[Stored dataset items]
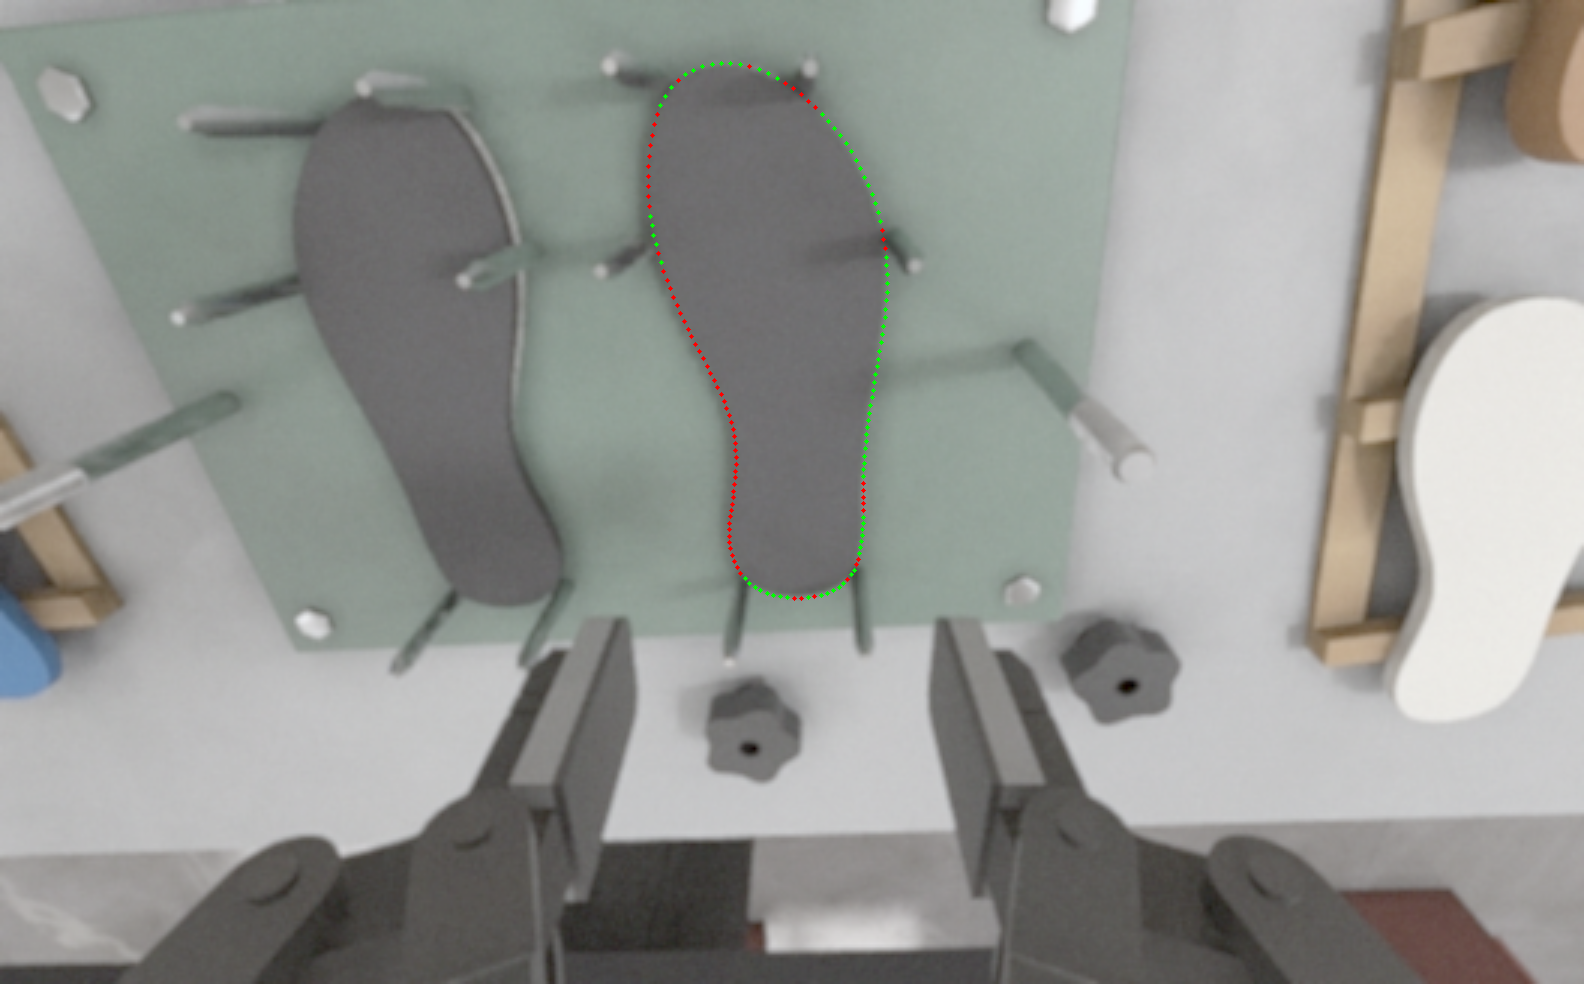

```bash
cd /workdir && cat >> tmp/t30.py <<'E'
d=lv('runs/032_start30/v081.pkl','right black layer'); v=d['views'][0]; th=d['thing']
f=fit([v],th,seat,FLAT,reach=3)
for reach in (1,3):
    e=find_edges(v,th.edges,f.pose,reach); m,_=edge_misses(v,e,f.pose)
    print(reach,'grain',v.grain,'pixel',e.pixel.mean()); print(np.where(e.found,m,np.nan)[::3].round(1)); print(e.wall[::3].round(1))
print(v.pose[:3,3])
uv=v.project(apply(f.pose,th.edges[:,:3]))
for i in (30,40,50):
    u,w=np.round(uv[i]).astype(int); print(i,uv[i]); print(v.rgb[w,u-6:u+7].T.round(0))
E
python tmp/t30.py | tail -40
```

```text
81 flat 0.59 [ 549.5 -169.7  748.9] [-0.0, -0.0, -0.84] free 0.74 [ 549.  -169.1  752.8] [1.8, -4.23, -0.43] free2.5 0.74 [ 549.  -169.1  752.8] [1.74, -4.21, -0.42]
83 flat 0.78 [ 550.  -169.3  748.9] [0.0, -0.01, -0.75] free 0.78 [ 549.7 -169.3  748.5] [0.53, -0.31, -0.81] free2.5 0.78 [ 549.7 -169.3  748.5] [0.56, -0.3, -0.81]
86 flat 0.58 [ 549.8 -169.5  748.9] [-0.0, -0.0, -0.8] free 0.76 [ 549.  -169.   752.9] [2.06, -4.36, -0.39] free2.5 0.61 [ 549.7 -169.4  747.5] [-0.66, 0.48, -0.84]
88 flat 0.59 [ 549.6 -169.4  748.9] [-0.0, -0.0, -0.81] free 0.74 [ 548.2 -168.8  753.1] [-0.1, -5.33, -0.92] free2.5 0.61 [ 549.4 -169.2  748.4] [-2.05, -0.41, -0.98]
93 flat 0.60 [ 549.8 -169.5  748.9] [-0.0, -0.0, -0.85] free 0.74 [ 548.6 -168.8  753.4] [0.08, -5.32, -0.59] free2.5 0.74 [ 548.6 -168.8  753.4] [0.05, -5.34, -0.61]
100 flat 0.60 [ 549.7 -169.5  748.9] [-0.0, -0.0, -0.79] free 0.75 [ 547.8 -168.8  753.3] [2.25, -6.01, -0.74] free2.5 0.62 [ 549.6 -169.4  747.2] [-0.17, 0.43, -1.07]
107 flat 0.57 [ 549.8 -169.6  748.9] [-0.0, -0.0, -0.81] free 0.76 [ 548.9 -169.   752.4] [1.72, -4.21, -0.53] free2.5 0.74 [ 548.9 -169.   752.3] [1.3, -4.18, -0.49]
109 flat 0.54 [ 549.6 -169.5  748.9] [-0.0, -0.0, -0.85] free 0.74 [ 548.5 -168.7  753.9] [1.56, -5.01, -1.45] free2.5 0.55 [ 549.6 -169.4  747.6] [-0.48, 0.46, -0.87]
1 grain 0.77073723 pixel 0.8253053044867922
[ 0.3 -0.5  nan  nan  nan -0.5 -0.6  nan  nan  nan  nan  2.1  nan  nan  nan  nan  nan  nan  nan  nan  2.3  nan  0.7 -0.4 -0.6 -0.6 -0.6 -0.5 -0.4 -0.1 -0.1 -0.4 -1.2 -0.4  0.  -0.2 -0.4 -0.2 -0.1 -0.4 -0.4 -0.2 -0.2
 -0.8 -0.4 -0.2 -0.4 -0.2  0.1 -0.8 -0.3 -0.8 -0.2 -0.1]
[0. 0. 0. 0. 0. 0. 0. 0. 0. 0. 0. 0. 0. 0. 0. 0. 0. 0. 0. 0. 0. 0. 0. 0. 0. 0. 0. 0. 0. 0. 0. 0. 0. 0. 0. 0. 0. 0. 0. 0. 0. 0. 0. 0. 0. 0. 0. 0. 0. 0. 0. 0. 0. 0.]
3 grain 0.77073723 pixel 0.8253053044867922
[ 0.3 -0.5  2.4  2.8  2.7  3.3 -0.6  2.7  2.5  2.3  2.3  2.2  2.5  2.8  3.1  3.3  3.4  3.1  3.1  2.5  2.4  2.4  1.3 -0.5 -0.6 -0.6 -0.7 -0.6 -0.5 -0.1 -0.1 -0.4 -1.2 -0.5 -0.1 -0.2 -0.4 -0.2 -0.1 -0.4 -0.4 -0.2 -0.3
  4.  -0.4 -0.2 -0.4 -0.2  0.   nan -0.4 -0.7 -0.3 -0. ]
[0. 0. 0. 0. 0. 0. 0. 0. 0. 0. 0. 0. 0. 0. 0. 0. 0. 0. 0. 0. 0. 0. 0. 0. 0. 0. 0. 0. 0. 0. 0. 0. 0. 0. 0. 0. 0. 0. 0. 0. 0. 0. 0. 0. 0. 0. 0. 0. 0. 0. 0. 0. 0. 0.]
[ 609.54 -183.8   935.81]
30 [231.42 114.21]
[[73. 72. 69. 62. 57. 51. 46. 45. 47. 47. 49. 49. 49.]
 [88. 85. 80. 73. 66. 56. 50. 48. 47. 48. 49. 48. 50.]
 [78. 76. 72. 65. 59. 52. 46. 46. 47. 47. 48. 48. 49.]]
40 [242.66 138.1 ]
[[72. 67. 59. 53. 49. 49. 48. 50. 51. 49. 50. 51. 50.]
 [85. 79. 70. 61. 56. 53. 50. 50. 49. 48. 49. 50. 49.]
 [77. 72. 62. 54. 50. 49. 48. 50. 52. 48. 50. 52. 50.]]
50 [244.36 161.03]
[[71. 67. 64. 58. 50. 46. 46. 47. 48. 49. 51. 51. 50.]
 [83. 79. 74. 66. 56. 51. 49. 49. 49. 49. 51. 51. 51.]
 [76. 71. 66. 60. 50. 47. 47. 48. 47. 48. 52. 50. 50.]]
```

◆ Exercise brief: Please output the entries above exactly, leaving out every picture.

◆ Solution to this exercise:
```bash
cd /workdir && cat >> tmp/t30.py <<'E'
d=lv('runs/032_start30/v081.pkl','right black layer'); v=d['views'][0]; th=d['thing']
f=fit([v],th,seat,FLAT,reach=3)
for reach in (1,3):
    e=find_edges(v,th.edges,f.pose,reach); m,_=edge_misses(v,e,f.pose)
    print(reach,'grain',v.grain,'pixel',e.pixel.mean()); print(np.where(e.found,m,np.nan)[::3].round(1)); print(e.wall[::3].round(1))
print(v.pose[:3,3])
uv=v.project(apply(f.pose,th.edges[:,:3]))
for i in (30,40,50):
    u,w=np.round(uv[i]).astype(int); print(i,uv[i]); print(v.rgb[w,u-6:u+7].T.round(0))
E
python tmp/t30.py | tail -40
```

```text
81 flat 0.59 [ 549.5 -169.7  748.9] [-0.0, -0.0, -0.84] free 0.74 [ 549.  -169.1  752.8] [1.8, -4.23, -0.43] free2.5 0.74 [ 549.  -169.1  752.8] [1.74, -4.21, -0.42]
83 flat 0.78 [ 550.  -169.3  748.9] [0.0, -0.01, -0.75] free 0.78 [ 549.7 -169.3  748.5] [0.53, -0.31, -0.81] free2.5 0.78 [ 549.7 -169.3  748.5] [0.56, -0.3, -0.81]
86 flat 0.58 [ 549.8 -169.5  748.9] [-0.0, -0.0, -0.8] free 0.76 [ 549.  -169.   752.9] [2.06, -4.36, -0.39] free2.5 0.61 [ 549.7 -169.4  747.5] [-0.66, 0.48, -0.84]
88 flat 0.59 [ 549.6 -169.4  748.9] [-0.0, -0.0, -0.81] free 0.74 [ 548.2 -168.8  753.1] [-0.1, -5.33, -0.92] free2.5 0.61 [ 549.4 -169.2  748.4] [-2.05, -0.41, -0.98]
93 flat 0.60 [ 549.8 -169.5  748.9] [-0.0, -0.0, -0.85] free 0.74 [ 548.6 -168.8  753.4] [0.08, -5.32, -0.59] free2.5 0.74 [ 548.6 -168.8  753.4] [0.05, -5.34, -0.61]
100 flat 0.60 [ 549.7 -169.5  748.9] [-0.0, -0.0, -0.79] free 0.75 [ 547.8 -168.8  753.3] [2.25, -6.01, -0.74] free2.5 0.62 [ 549.6 -169.4  747.2] [-0.17, 0.43, -1.07]
107 flat 0.57 [ 549.8 -169.6  748.9] [-0.0, -0.0, -0.81] free 0.76 [ 548.9 -169.   752.4] [1.72, -4.21, -0.53] free2.5 0.74 [ 548.9 -169.   752.3] [1.3, -4.18, -0.49]
109 flat 0.54 [ 549.6 -169.5  748.9] [-0.0, -0.0, -0.85] free 0.74 [ 548.5 -168.7  753.9] [1.56, -5.01, -1.45] free2.5 0.55 [ 549.6 -169.4  747.6] [-0.48, 0.46, -0.87]
1 grain 0.77073723 pixel 0.8253053044867922
[ 0.3 -0.5  nan  nan  nan -0.5 -0.6  nan  nan  nan  nan  2.1  nan  nan  nan  nan  nan  nan  nan  nan  2.3  nan  0.7 -0.4 -0.6 -0.6 -0.6 -0.5 -0.4 -0.1 -0.1 -0.4 -1.2 -0.4  0.  -0.2 -0.4 -0.2 -0.1 -0.4 -0.4 -0.2 -0.2
 -0.8 -0.4 -0.2 -0.4 -0.2  0.1 -0.8 -0.3 -0.8 -0.2 -0.1]
[0. 0. 0. 0. 0. 0. 0. 0. 0. 0. 0. 0. 0. 0. 0. 0. 0. 0. 0. 0. 0. 0. 0. 0. 0. 0. 0. 0. 0. 0. 0. 0. 0. 0. 0. 0. 0. 0. 0. 0. 0. 0. 0. 0. 0. 0. 0. 0. 0. 0. 0. 0. 0. 0.]
3 grain 0.77073723 pixel 0.8253053044867922
[ 0.3 -0.5  2.4  2.8  2.7  3.3 -0.6  2.7  2.5  2.3  2.3  2.2  2.5  2.8  3.1  3.3  3.4  3.1  3.1  2.5  2.4  2.4  1.3 -0.5 -0.6 -0.6 -0.7 -0.6 -0.5 -0.1 -0.1 -0.4 -1.2 -0.5 -0.1 -0.2 -0.4 -0.2 -0.1 -0.4 -0.4 -0.2 -0.3
  4.  -0.4 -0.2 -0.4 -0.2  0.   nan -0.4 -0.7 -0.3 -0. ]
[0. 0. 0. 0. 0. 0. 0. 0. 0. 0. 0. 0. 0. 0. 0. 0. 0. 0. 0. 0. 0. 0. 0. 0. 0. 0. 0. 0. 0. 0. 0. 0. 0. 0. 0. 0. 0. 0. 0. 0. 0. 0. 0. 0. 0. 0. 0. 0. 0. 0. 0. 0. 0. 0.]
[ 609.54 -183.8   935.81]
30 [231.42 114.21]
[[73. 72. 69. 62. 57. 51. 46. 45. 47. 47. 49. 49. 49.]
 [88. 85. 80. 73. 66. 56. 50. 48. 47. 48. 49. 48. 50.]
 [78. 76. 72. 65. 59. 52. 46. 46. 47. 47. 48. 48. 49.]]
40 [242.66 138.1 ]
[[72. 67. 59. 53. 49. 49. 48. 50. 51. 49. 50. 51. 50.]
 [85. 79. 70. 61. 56. 53. 50. 50. 49. 48. 49. 50. 49.]
 [77. 72. 62. 54. 50. 49. 48. 50. 52. 48. 50. 52. 50.]]
50 [244.36 161.03]
[[71. 67. 64. 58. 50. 46. 46. 47. 48. 49. 51. 51. 50.]
 [83. 79. 74. 66. 56. 51. 49. 49. 49. 49. 51. 51. 51.]
 [76. 71. 66. 60. 50. 47. 47. 48. 47. 48. 52. 50. 50.]]
```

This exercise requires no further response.